Similarly, in Zibtluda, LLC v. Gwinnett County, Georgia ex rel. Board of Commissioners of Gwinnett County , 411 F.3d 1278 (11th Cir. 2005), the county passed an ordinance that required adult-entertainment businesses to obtain special licenses, id. at 1279–81. In determining whether the ordinance served the government's legitimate interest in limiting the businesses’ "secondary effects," the government needed only a "reasonable basis for believing that its policy will indeed further a legitimate interest." Id. at 1286 (cleaned up). And, the court went on, the government can rely on any number of things in arriving at its decision. These include: "the experience of other cities, studies done in other cities, caselaw reciting findings on the issue, as well as the officials’ own wisdom and common sense." Id. (cleaned up). The burden isn't rigorous, and the government's evidence need only be "reasonably believed to be relevant to the problem that the city addresses." Id. (quoting City of Renton v. Playtime Theatres, Inc. , 475 U.S. 41, 51–52, 106 S.Ct. 925, 89 L.Ed.2d 29 (1986) ).
In our case, the City points to three pieces of evidence for its view that the Median Provision satisfies the "reasonable basis" test set out in Buerhle : (1) a chart identifying, over a one-year period, 1,394 incidents at 24 intersections—25 of which involved pedestrians, see generally Occurrence Chart; (2) a report by the Florida Highway Safety and Motor Vehicle Department, which showed seven "cross median" accidents in 2018 alone—along with seventeen-thousand pedestrian accidents, see generally FHSMV Report; and (3) the City Mayor's description of his own "close calls" and "near misses" while driving near pedestrians who were standing on or beside the roadway, see May 26, 2020 Meeting. The prefatory clauses of Ordinance 2020-59 also refer to (1) increasing congestion on the City's streets and sidewalks, (2) the dangers heavy traffic can pose to pedestrians on medians, and (3) the Tenth Circuit's opinion in Evans v. Sandy City , 944 F.3d 847 (10th Cir. 2019), which upheld a similar ordinance against a First Amendment challenge. The City (now) also points to the Florida Department of Transportation's recommendation that pedestrian medians be eight feet wide—or, at the very least , six feet, see Def.’s SOMF ¶ 20; see also FDOT Manual. This all seems plainly "relevant" to public safety, and McDonald offers no convincing argument that the City's evidence is either "shoddy," Buehrle , 813 F.3d at 979, or pretextual, see Pl.’s MSJ Opp. at 10–13 (arguing that the pre-enactment evidence was "conclusory" and, taken together, insufficient under Buehrle ); Pl.’s Partial MSJ at 7–8 (same).
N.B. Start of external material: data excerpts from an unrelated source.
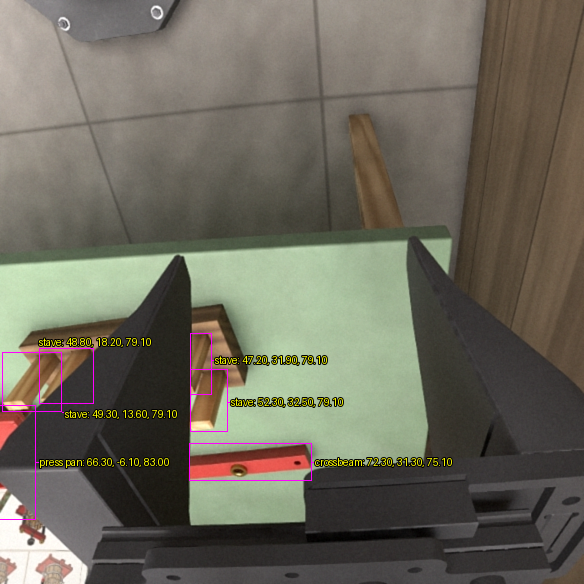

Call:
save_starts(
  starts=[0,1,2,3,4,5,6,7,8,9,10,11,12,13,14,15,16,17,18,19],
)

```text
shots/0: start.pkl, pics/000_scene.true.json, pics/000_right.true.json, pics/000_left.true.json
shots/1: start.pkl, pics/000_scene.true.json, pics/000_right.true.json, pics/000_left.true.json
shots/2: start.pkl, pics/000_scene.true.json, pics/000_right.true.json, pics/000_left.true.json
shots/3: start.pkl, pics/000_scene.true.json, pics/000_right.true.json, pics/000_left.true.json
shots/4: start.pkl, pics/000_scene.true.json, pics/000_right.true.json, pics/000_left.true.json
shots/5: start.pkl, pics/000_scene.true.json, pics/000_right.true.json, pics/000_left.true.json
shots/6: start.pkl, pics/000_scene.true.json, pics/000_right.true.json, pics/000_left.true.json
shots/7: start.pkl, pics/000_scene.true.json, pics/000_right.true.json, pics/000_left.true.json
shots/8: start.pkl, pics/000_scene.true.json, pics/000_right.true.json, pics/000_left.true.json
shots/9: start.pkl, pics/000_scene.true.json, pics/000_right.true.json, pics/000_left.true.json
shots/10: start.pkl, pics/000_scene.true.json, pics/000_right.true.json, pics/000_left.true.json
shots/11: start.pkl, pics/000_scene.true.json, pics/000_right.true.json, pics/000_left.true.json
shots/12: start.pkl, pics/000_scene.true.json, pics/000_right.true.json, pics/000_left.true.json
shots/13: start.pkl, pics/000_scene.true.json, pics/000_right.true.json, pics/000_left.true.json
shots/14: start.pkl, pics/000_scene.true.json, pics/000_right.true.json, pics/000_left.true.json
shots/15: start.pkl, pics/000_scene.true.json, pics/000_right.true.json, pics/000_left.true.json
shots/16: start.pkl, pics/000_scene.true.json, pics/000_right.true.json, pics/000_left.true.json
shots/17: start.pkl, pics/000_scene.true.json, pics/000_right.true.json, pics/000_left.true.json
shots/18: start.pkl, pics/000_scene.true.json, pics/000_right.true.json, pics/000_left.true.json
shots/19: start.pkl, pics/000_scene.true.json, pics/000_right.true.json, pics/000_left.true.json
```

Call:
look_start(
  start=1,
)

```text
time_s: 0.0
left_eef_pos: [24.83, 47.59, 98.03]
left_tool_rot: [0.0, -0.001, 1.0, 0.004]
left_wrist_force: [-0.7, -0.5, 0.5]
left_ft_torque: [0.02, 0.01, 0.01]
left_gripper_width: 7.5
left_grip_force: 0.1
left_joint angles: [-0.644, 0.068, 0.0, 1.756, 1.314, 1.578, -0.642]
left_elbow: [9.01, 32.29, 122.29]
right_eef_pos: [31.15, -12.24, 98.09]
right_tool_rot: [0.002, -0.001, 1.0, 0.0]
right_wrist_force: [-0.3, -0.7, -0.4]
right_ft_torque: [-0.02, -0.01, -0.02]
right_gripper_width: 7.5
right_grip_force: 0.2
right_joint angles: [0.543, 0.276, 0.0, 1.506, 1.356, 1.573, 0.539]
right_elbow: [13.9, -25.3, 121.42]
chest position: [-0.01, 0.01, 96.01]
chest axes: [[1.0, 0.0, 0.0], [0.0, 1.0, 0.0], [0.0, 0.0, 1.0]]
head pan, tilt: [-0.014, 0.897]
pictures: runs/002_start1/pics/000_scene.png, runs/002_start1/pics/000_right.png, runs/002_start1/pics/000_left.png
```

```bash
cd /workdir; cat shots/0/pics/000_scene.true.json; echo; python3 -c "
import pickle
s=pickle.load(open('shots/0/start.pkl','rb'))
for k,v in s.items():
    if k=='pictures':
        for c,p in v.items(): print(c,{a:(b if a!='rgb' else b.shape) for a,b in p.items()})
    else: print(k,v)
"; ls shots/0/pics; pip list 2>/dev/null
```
All that said, on the critical question facing us here—whether the City "reasonably believed," that its ordinance was "relevant" as a remedy for the problems the prefatory clauses identify—the record contains precious little evidence. It's true that, in making this determination, a city can deploy its collective "wisdom and common sense." Zibtluda , 411 F.3d at 1286. And, as we've seen, the City has advanced a compelling case for the wisdom of this Ordinance—which, when we assess the evidence in the light most favorable to the City, is reason enough to deny McDonald's Partial MSJ.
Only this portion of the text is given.